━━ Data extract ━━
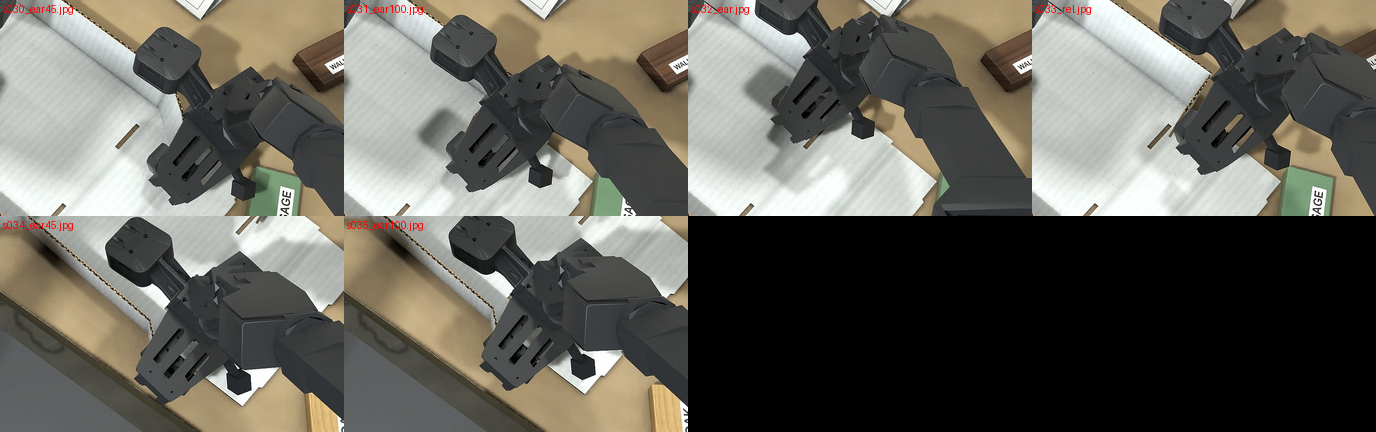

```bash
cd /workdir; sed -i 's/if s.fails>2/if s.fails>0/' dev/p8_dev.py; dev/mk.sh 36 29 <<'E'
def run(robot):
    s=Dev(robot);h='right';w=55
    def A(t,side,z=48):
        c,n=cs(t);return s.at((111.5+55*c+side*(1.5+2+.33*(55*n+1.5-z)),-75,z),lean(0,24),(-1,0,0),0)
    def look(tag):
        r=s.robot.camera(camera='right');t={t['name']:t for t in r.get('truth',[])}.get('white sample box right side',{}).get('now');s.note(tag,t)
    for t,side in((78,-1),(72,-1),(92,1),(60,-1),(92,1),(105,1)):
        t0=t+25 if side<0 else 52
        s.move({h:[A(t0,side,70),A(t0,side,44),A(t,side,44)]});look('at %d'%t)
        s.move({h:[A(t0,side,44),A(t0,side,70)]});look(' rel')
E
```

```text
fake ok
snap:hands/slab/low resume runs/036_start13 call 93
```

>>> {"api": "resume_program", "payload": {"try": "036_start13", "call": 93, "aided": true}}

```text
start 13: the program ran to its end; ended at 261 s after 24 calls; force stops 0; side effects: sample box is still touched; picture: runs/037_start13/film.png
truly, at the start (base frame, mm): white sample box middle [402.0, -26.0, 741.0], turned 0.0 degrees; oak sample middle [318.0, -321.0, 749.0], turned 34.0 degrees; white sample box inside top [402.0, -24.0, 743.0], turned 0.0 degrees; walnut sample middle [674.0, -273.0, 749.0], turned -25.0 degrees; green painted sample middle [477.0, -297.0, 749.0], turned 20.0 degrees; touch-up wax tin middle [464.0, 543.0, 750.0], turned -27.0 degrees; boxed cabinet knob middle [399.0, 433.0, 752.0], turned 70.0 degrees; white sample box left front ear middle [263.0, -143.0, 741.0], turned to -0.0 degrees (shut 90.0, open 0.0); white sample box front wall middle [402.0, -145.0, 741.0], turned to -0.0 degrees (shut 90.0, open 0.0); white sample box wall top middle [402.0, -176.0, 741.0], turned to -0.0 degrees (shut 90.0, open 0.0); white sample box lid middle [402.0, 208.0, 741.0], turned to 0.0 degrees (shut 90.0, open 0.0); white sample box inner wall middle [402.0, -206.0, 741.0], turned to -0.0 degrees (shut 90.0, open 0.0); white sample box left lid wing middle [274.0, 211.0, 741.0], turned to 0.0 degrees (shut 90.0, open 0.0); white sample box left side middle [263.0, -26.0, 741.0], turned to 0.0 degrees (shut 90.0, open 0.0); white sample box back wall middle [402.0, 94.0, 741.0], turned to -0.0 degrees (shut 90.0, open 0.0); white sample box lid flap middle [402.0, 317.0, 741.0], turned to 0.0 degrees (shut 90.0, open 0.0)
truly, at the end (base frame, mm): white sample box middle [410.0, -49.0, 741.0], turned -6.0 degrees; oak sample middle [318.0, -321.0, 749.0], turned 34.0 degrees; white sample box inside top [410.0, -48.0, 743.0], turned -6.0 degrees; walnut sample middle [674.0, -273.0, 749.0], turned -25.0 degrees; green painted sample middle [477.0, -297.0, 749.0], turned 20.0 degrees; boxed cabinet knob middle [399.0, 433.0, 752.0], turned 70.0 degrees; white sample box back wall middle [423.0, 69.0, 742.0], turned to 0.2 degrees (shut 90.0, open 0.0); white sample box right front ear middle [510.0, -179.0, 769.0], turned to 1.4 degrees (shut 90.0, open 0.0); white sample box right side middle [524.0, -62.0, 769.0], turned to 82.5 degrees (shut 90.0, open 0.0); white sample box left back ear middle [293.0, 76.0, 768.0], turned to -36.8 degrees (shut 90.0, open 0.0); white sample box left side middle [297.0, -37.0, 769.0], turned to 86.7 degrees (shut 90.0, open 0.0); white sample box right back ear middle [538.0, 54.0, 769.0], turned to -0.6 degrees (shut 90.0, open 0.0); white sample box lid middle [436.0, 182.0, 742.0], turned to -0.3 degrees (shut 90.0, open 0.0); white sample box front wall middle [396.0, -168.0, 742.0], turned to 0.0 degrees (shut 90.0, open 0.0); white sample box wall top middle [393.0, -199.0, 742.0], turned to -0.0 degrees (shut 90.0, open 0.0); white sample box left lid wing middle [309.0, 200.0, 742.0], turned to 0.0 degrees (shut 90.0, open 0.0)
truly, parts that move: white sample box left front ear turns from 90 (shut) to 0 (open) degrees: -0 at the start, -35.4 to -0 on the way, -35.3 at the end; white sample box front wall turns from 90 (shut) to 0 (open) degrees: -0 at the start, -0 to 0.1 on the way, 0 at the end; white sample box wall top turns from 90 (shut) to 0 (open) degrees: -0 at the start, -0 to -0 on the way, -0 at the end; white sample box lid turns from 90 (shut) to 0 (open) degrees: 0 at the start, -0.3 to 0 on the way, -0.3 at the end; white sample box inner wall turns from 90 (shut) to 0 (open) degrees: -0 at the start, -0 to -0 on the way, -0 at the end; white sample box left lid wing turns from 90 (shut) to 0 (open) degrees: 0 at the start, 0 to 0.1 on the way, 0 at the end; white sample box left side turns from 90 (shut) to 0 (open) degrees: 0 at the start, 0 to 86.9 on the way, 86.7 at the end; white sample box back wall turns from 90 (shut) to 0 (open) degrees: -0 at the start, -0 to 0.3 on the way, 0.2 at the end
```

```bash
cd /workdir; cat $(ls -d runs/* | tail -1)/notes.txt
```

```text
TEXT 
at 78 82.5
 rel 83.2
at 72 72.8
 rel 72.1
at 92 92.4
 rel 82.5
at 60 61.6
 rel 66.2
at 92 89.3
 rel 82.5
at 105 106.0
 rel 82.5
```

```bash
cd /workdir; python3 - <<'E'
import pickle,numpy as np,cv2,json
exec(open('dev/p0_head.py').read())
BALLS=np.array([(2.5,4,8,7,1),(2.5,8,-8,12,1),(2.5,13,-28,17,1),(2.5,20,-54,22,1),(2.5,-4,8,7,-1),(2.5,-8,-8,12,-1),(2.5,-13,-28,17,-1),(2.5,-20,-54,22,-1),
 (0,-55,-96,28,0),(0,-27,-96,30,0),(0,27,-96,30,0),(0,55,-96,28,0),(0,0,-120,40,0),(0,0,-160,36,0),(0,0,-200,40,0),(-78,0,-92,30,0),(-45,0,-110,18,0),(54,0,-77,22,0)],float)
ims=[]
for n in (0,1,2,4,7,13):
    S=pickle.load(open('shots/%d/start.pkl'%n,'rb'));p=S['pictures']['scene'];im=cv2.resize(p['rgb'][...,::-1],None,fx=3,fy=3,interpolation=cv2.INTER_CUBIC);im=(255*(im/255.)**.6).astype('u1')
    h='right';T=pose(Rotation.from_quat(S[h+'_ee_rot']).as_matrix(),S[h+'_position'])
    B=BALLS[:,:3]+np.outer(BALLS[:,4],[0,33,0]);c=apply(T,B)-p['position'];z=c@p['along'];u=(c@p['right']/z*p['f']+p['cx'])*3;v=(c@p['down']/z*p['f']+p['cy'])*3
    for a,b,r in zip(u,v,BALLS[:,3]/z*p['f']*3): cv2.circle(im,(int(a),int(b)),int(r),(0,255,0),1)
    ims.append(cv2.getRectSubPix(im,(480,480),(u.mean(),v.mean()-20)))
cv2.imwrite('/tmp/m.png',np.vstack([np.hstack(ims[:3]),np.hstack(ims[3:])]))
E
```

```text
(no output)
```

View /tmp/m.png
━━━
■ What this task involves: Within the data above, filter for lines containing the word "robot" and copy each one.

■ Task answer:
def run(robot):
    s=Dev(robot);h='right';w=55
        r=s.robot.camera(camera='right');t={t['name']:t for t in r.get('truth',[])}.get('white sample box right side',{}).get('now');s.note(tag,t)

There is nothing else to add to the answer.